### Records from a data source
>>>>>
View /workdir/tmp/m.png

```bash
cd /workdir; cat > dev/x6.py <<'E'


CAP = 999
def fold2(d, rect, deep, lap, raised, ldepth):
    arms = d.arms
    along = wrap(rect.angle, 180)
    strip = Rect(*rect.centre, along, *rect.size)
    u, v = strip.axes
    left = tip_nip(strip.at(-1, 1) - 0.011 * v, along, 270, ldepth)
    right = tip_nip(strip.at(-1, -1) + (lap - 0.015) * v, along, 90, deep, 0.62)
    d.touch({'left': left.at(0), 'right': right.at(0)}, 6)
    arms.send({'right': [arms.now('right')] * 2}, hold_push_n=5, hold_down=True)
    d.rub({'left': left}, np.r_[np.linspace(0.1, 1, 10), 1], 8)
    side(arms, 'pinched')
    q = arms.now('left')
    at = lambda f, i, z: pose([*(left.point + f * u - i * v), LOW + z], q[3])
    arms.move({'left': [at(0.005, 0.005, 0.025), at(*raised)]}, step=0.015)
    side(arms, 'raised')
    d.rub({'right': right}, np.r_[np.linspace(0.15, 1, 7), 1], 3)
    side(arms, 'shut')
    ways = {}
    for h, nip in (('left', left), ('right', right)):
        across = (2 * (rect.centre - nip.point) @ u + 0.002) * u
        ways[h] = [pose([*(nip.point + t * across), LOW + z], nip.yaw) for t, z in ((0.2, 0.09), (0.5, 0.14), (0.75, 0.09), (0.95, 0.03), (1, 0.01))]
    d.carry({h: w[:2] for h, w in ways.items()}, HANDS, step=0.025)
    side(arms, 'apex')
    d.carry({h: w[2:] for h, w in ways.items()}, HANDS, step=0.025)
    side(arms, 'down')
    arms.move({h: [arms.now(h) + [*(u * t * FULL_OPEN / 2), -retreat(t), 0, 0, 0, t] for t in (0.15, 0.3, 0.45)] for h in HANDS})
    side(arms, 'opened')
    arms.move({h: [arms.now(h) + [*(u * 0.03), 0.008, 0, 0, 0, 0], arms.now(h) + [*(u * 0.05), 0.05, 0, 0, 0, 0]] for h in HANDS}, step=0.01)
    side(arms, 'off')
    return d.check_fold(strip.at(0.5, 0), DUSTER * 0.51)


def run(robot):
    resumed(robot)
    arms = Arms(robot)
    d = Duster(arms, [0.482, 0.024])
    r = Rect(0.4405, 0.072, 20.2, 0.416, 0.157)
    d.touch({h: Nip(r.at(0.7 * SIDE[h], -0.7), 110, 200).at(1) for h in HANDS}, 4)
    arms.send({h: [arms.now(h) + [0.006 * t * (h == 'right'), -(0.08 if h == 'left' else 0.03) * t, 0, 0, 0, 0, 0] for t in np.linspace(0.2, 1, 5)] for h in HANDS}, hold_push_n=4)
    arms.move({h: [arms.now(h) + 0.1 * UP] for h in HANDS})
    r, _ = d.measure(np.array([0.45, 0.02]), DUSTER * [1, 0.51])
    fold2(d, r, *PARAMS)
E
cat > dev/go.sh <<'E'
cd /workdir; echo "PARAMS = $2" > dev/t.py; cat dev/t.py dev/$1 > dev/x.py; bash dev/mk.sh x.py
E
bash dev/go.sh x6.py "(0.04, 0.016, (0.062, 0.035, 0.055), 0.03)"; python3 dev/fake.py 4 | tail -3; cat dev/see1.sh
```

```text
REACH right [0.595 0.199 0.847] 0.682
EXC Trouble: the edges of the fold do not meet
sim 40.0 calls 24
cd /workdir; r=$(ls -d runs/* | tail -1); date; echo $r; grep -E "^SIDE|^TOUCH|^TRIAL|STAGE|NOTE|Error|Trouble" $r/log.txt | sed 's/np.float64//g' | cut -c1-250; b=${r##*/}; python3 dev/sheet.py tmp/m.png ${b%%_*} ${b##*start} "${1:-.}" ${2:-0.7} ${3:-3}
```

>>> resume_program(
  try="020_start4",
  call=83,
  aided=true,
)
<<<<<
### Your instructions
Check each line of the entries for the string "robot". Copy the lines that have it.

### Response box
def run(robot):
    resumed(robot)
    arms = Arms(robot)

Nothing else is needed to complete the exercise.